Similar stuff goes for all the heavy contact stuff. Boxers are formidable fighters because they are used to taking and giving hits. There is something fundamentally fucked up in martial arts if being 'used to taking and giving hits' is special. That's the natural environment of a fight, people. That said, there is also something fundamentally screwed up about a fighting style that has its own fracture. When boxers do use their skills in real life far too often their hands are shattered. Outside of the safety equipment (tape and gloves) the essential weapon of boxing is more likely to hospitalize or cripple the guy using it than the guy it is used on. That's a whoops. What does boxing develop? Courage, and that is huge.
Moving and controlling a body is one of the core skills of fighting. You will learn this in a grappling art (especially one with throws) better than anywhere else. It is huge and important. It makes everything else easier ("Position before submission!") Good grapplers/throwers will also teach you much of what you need to know to handle bigger and stronger people, especially if they are old-school enough to practice without weight classes. Definitely spend some time here... but it is not fighting. In a fight, moving and controlling a body is intended for another purpose, like escape or disabling. In order to get really good at grappling, people often forget the context-- bad guys and weapons and obstacles and "Why am I here?"
As a general rule, if your grappling changes a lot when the other guy has a knife, you were probably a little too caught up in the game side. Or, to phrase it another way: If you grapple differently when the threat has a knife you were probably doing it wrong when he didn't.
And then straight non- or controlled-contact kumite. This was the big epiphany in Minnesota, at least as regards sparring. Marc has a drill he calls the 3-2-1. I will probably misrepresent it here. For the pure version, work with him. But my understanding (or misunderstanding) is damn useful, so here it is:
There are ranges and positions where someone can stand and hit you without any telegraph. The threat has to be in range (drop-step exception) and have their limbs in certain positions. This is a code red thing, or what Marc calls "1". The bad guy can hit you in one motion.

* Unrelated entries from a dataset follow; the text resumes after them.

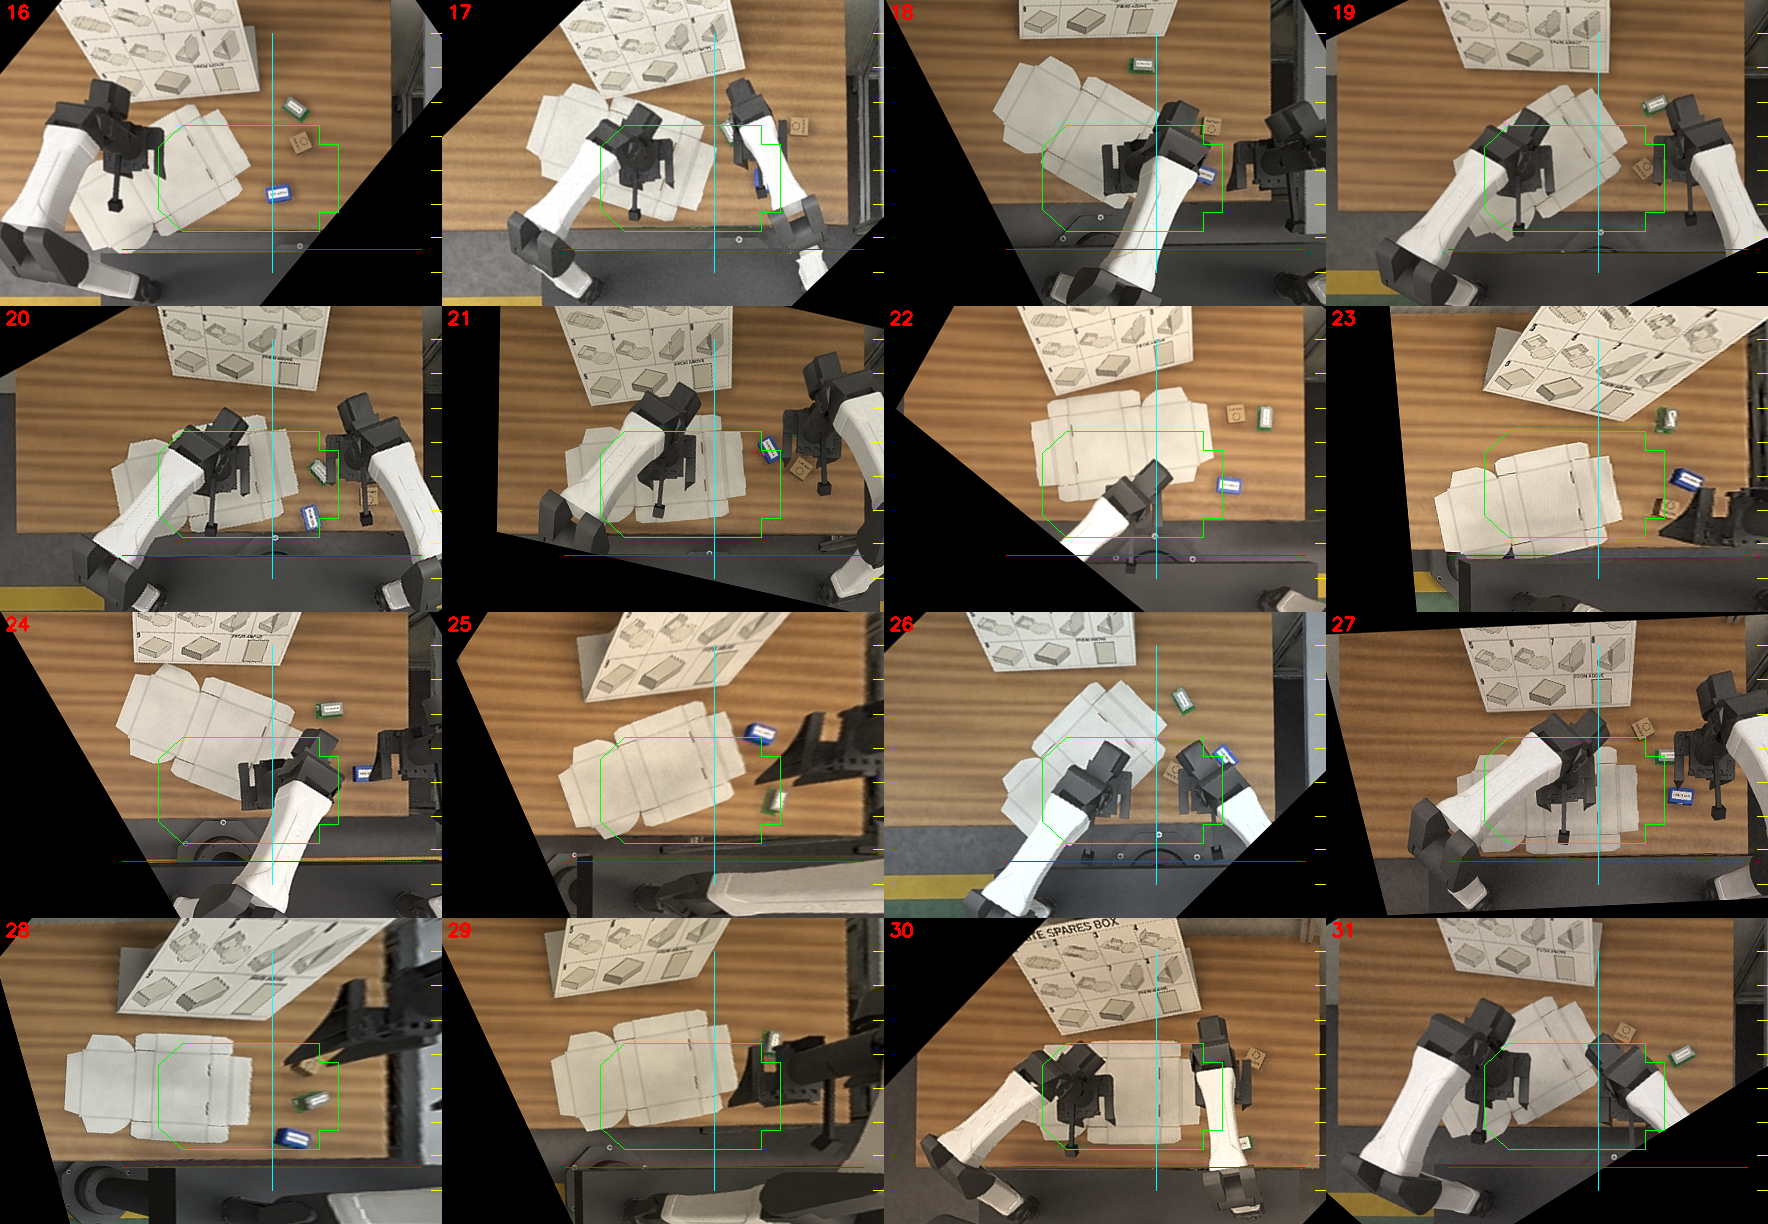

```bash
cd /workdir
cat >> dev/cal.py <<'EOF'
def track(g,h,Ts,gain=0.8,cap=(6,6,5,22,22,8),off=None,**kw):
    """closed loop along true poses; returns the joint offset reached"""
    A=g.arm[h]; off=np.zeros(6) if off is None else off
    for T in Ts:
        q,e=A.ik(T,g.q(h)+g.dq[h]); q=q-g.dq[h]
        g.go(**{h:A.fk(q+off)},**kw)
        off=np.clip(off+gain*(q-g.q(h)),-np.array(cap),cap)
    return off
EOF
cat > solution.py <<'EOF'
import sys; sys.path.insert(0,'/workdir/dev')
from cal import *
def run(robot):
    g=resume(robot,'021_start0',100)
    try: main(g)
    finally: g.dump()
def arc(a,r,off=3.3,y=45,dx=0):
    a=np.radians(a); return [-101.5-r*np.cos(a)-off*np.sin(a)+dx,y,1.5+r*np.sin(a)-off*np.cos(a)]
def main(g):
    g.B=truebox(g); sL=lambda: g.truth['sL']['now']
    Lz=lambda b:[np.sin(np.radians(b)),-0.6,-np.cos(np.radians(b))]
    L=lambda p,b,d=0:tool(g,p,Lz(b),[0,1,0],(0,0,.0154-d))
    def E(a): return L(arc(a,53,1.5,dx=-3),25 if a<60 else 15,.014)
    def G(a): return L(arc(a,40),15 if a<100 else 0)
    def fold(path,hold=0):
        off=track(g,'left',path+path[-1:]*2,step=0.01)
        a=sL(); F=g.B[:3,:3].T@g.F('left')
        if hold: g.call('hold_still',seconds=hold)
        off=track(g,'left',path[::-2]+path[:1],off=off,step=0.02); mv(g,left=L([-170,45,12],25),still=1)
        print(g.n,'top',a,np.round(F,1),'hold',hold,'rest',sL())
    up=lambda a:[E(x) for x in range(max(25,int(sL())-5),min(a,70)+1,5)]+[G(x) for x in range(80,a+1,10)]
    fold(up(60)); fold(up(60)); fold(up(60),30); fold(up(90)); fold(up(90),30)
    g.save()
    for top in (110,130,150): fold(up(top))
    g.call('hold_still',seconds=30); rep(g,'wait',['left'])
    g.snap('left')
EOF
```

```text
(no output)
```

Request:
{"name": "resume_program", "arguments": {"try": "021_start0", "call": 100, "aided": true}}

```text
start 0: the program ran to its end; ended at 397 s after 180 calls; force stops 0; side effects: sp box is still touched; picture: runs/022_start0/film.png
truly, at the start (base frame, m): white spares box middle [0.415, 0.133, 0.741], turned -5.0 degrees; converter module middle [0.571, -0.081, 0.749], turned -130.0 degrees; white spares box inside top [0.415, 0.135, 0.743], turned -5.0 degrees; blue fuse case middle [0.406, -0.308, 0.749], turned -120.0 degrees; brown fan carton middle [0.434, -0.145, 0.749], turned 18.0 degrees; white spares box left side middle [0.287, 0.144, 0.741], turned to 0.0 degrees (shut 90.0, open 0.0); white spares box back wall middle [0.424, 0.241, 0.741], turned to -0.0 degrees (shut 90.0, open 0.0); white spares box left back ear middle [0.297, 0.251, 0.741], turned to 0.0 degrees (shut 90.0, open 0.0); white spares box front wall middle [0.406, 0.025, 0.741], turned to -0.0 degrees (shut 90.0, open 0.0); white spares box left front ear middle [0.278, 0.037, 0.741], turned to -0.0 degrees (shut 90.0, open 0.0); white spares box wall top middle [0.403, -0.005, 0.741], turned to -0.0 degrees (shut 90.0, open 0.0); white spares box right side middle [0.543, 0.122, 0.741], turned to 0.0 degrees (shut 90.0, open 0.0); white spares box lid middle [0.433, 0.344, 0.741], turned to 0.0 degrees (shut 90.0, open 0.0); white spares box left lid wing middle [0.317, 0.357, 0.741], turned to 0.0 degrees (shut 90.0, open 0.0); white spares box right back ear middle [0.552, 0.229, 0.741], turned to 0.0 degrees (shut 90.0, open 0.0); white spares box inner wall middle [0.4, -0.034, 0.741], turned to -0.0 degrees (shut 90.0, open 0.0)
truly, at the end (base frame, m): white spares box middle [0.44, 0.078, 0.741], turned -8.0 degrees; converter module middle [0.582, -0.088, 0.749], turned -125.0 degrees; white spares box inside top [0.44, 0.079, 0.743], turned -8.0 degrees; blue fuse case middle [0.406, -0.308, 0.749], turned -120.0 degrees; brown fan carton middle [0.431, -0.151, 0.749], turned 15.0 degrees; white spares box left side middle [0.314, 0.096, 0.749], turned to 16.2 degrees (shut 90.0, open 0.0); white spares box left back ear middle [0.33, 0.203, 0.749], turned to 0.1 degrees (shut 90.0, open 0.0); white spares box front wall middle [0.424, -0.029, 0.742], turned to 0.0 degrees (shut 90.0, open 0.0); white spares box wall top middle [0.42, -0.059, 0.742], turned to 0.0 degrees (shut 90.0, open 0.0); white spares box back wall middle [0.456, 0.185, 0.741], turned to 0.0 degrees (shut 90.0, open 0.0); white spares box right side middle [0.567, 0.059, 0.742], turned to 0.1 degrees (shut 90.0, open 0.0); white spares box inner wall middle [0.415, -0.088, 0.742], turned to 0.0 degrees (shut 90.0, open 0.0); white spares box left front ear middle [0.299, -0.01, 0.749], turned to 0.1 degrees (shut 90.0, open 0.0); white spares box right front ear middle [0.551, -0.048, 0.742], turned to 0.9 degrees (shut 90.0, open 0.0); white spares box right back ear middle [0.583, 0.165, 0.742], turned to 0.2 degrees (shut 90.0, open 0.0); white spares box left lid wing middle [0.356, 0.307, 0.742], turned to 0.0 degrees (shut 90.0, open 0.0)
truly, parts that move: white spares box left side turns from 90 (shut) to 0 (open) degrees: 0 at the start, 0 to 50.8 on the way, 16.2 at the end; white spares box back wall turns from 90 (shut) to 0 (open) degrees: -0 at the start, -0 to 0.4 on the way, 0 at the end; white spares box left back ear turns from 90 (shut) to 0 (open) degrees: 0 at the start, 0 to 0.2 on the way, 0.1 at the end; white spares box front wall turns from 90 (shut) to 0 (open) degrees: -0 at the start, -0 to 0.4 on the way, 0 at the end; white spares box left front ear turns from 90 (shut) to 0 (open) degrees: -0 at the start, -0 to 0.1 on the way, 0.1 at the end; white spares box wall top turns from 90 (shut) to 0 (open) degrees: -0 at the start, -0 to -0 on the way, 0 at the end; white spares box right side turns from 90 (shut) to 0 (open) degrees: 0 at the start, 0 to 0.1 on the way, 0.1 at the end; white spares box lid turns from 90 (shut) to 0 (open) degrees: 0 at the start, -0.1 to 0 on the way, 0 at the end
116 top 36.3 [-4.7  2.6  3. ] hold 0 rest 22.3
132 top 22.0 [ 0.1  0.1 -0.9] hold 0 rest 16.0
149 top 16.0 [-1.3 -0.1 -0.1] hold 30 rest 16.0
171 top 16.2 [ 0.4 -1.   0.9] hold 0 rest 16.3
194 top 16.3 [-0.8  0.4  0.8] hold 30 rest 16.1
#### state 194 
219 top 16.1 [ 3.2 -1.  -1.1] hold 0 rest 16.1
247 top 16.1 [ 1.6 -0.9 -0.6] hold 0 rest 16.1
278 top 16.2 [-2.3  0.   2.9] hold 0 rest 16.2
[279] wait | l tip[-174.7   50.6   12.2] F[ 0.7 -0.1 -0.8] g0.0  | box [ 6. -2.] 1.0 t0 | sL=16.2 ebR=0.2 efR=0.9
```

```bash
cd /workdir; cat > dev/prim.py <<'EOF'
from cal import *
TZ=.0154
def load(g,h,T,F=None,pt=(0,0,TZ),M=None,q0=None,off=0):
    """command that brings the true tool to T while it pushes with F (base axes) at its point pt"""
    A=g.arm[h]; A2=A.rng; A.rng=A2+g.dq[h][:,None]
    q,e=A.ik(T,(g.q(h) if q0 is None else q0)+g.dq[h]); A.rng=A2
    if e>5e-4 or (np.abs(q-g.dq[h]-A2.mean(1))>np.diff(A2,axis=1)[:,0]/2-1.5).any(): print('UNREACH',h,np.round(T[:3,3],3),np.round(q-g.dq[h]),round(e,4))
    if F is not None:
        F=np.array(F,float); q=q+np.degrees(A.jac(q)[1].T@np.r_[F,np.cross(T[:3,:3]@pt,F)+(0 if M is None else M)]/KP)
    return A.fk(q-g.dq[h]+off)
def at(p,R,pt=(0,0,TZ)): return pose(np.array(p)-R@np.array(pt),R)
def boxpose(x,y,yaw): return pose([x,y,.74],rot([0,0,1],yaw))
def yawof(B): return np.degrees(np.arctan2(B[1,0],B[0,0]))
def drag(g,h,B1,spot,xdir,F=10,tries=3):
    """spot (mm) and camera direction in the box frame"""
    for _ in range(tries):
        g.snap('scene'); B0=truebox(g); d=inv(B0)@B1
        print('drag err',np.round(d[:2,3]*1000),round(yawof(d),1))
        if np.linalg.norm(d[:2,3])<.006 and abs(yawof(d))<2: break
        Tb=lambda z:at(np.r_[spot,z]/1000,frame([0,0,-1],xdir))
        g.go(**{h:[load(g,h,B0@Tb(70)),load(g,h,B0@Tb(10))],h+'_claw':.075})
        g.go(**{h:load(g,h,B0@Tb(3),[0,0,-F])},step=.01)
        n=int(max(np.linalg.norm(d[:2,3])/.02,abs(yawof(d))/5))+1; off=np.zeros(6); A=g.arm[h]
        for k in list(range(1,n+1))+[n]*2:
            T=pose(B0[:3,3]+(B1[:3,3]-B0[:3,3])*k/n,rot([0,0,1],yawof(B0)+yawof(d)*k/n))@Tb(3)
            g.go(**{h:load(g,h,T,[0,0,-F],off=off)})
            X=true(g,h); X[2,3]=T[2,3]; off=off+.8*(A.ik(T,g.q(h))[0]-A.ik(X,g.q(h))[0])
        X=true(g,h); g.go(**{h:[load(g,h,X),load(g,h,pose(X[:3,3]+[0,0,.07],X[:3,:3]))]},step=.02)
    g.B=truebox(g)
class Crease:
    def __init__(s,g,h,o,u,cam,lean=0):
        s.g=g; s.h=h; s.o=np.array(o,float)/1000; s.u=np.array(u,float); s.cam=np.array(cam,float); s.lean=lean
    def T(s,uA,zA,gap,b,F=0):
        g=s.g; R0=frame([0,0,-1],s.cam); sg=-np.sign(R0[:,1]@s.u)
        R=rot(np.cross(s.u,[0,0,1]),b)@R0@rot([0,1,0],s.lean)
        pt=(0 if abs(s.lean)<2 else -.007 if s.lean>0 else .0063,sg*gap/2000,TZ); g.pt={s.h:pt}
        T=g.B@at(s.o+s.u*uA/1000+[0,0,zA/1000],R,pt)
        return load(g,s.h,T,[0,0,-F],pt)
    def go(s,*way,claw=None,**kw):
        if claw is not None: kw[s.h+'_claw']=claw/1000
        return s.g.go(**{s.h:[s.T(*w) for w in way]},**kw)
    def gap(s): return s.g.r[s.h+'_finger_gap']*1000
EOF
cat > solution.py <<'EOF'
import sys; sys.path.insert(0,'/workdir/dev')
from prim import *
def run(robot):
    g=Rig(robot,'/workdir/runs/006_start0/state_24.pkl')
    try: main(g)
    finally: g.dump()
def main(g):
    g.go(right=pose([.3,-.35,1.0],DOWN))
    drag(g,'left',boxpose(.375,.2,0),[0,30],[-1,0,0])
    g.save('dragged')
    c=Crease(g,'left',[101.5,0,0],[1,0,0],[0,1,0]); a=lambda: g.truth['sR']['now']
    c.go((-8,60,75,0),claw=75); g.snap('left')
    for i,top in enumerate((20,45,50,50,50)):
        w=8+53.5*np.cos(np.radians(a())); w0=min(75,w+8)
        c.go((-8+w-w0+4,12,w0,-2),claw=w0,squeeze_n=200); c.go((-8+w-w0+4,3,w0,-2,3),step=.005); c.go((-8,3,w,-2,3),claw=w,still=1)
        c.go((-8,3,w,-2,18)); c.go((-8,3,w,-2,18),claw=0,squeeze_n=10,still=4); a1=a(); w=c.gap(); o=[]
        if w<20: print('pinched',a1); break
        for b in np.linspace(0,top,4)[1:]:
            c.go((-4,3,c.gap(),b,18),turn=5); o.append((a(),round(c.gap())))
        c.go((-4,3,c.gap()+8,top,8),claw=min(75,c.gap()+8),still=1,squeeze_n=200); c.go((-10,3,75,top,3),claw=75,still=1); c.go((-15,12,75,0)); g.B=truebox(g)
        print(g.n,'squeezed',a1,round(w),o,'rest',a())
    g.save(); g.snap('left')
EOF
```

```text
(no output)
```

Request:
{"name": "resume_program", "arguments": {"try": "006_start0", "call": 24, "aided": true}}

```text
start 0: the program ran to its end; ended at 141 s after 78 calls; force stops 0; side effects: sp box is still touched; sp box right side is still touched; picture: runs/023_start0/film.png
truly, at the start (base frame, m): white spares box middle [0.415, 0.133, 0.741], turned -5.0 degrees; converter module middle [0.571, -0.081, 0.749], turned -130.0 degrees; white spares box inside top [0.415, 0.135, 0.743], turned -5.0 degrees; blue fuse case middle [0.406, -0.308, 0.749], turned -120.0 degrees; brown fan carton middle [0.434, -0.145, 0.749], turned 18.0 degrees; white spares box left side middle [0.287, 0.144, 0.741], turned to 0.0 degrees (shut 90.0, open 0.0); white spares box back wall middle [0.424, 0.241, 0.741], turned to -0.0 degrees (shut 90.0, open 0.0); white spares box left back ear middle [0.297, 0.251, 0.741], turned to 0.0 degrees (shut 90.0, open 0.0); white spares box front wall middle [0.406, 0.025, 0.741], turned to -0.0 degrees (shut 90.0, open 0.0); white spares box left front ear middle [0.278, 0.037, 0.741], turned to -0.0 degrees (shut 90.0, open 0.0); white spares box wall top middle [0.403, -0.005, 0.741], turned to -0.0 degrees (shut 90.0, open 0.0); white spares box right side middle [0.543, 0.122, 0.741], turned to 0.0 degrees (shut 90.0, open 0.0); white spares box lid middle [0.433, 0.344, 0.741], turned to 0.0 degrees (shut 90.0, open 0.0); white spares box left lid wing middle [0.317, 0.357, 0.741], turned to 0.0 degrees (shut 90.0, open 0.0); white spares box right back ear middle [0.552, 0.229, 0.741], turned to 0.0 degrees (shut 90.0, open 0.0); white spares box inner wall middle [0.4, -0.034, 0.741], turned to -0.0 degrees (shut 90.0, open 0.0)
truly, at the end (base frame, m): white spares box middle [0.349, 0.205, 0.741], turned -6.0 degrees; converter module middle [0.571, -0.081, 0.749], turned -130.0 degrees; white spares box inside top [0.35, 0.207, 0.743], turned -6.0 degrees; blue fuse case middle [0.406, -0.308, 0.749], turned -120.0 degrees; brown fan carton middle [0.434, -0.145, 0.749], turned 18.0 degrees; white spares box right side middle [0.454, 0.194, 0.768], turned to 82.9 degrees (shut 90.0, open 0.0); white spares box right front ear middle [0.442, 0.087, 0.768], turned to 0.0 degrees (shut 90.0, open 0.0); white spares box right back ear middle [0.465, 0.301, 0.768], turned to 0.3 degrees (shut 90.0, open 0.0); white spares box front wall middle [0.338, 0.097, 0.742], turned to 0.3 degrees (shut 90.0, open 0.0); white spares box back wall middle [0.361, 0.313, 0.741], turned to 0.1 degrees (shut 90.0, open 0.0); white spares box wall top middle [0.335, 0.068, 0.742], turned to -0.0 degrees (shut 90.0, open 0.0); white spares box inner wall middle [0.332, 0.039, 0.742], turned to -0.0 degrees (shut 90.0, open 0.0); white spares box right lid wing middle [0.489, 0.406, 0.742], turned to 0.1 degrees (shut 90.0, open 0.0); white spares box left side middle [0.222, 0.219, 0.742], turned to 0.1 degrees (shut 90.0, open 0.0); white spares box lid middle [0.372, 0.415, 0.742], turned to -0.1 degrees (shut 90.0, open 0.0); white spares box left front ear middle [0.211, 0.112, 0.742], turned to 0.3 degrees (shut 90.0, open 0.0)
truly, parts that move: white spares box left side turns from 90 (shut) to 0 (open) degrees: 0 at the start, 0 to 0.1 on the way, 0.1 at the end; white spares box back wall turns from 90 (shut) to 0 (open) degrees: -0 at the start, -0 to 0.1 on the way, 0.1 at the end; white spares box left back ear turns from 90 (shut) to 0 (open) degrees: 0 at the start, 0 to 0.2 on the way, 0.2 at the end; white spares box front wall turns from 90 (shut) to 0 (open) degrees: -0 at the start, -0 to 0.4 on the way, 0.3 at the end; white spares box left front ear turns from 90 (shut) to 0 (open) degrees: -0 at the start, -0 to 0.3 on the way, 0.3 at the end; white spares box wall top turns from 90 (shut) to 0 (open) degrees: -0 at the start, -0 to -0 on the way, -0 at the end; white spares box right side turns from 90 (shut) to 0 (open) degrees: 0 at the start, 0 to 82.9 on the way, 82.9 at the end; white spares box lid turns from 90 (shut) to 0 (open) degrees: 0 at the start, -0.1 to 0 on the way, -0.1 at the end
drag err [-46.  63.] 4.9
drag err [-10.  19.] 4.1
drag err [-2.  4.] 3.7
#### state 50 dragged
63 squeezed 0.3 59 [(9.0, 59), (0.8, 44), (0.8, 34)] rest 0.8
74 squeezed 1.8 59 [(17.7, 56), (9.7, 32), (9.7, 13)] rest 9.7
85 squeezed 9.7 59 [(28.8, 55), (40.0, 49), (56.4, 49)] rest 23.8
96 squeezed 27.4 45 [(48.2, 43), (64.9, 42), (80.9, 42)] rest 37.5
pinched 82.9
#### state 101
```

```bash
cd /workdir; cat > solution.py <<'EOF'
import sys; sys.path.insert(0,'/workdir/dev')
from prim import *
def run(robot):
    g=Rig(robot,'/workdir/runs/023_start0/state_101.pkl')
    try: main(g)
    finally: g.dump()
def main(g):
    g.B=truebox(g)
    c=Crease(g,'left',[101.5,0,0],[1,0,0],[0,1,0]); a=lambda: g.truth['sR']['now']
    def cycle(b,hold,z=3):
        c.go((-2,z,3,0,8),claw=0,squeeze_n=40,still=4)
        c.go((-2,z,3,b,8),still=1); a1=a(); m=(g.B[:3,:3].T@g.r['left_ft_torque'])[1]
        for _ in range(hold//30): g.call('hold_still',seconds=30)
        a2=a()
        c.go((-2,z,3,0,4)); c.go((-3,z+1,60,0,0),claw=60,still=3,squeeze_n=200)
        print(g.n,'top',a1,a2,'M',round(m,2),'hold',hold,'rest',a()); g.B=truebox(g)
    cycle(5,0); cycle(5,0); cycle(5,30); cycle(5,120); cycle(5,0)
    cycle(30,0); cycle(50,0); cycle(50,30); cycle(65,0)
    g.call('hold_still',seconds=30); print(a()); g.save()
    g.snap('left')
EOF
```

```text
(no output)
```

For the most part that's not true. Even in range, most positions require you to shift your center of gravity (CoG) before delivering power (again, there is an exception for the drop step. I love the drop step). Marc calls this a "two". It will take two motions, a precursor and the attack itself, to do you any harm.
"Three" means the threat has to change his foot position (and the drop step, in certain positions turns all three to a one... very cool) as well as shift CoG.
I spent a lot of time in close proximity to very bad people. More than a few commented on how relaxed I was. It's powerful. Relaxation can be disconcerting, it makes the criminal think that you know something he doesn't. This was why I could do that. Not only could I tell if the bad guy could reach me, I knew, in advance, exactly what he would have to do or where he would have to shift his center in order to attack. I knew when I was safe and I knew exactly what to watch for should the threat try to move.
These are critical skills in point sparring. Minor, maybe, and nothing like what I though I was learning (timing and strategy and ...) But killer skills in the real world.